An experimental, and very secret, hypersonic glider called the Falcon Hypersonic Technology Vehicle 2a (Falcon HTV-2a) was launched over the Pacific Ocean from California on April 22, 2010 by the U.S. DARPA and the USAF.

The DARPA Falcon Project is a joint program between the Defense Advanced Research Projects Agency (DARPA) and the U.S. Air Force (USAF).

Falcon is short for (Force Application and Launch from Continental United States),

According to a DARPA Factsheet, the HTP-2 vehicle is to allow the U.S. military “… the capability to respond, with little or no advanced warning, to threats to our national security anywhere around the globe.”

The HTV-2a vehicle, designed by Lockheed Martin, was launched by a Minotaur IV Lite rocket, built by Orbital Sciences, from Space Launch Complex 8 at Vandenberg Air Force Base.

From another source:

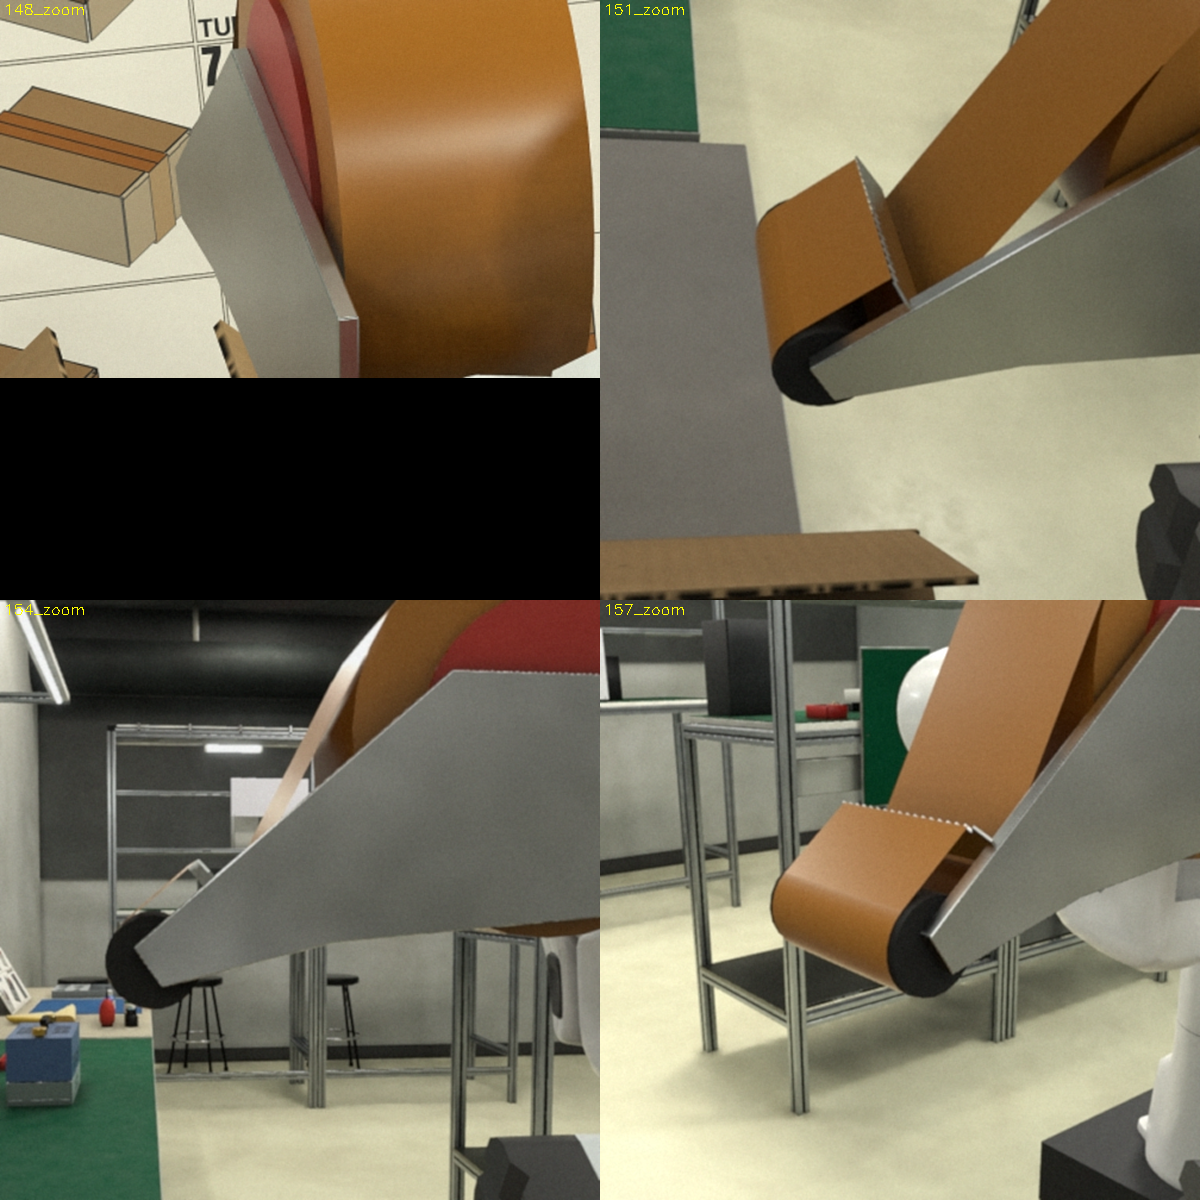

The launch occurred on Thursday afternoon (at 4 p.m. Pacific Daylight Time, PDT, or 2300 Greenwich Mean Time, GMT) on April 22, 2010.

The HTV-2a test flight was to launch the Minotaur rocket into Earth’s upper atmosphere, separate from its payload (the HTV-2a vehicle) and have the HTV-2a vehicle glide at hypersonic speeds for about thirty minutes.

The experimental glider was to fly at about Mach 20 (twenty times the speed of sound)—which is about 15,360 miles (24,775 kilometers) per hour—across the Pacific Ocean.

After traveling between 4,000 to 4,800 miles (6,450 to 7,700 kilometers), for about 30 minutes, across the ocean, the HTV-2a glider was to intentionally crash north of the Reagan Test Site at Kwajalein Atoll, which is located about 2,100 miles southwest of Hawaii.

Without any plans to recover the vehicle from beneath the waters, its mission would end.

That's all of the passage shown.